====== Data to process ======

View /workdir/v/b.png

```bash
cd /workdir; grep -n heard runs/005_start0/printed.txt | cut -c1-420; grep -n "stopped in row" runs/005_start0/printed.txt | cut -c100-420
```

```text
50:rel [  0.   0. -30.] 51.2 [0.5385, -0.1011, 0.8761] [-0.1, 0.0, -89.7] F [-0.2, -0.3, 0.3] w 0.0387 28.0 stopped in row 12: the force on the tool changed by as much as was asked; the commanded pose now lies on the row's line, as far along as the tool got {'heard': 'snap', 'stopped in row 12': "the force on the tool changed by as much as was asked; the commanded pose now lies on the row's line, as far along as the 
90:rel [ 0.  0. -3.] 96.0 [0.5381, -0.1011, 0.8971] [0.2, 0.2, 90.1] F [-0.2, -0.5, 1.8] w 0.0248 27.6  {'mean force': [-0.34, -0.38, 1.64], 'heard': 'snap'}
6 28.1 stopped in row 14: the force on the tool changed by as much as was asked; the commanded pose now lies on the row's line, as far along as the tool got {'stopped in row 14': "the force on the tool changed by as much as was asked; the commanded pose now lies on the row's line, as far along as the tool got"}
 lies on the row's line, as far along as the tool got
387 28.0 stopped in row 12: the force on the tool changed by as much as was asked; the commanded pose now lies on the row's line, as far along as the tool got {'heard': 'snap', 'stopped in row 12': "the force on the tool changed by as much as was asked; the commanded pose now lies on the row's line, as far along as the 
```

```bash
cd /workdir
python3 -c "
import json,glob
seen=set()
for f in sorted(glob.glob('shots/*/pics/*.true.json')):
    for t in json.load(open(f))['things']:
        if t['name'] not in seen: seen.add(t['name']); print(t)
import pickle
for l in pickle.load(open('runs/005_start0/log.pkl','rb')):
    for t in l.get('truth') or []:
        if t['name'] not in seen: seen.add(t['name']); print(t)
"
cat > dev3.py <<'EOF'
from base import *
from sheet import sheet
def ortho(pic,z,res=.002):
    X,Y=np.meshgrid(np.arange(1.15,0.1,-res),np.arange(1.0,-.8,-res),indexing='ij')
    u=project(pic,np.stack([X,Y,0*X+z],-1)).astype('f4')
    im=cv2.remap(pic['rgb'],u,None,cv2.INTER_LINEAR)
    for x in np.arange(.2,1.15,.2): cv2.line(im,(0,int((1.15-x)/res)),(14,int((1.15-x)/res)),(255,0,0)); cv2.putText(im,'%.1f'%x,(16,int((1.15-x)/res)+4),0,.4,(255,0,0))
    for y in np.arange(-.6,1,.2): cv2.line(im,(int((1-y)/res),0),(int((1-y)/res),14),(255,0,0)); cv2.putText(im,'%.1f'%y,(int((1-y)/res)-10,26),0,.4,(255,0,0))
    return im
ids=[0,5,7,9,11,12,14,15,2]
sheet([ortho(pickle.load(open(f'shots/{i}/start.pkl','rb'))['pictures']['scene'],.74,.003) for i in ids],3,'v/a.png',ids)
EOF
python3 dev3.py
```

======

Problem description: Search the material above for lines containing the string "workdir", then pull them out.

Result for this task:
View /workdir/v/b.png
cd /workdir; grep -n heard runs/005_start0/printed.txt | cut -c1-420; grep -n "stopped in row" runs/005_start0/printed.txt | cut -c100-420
cd /workdir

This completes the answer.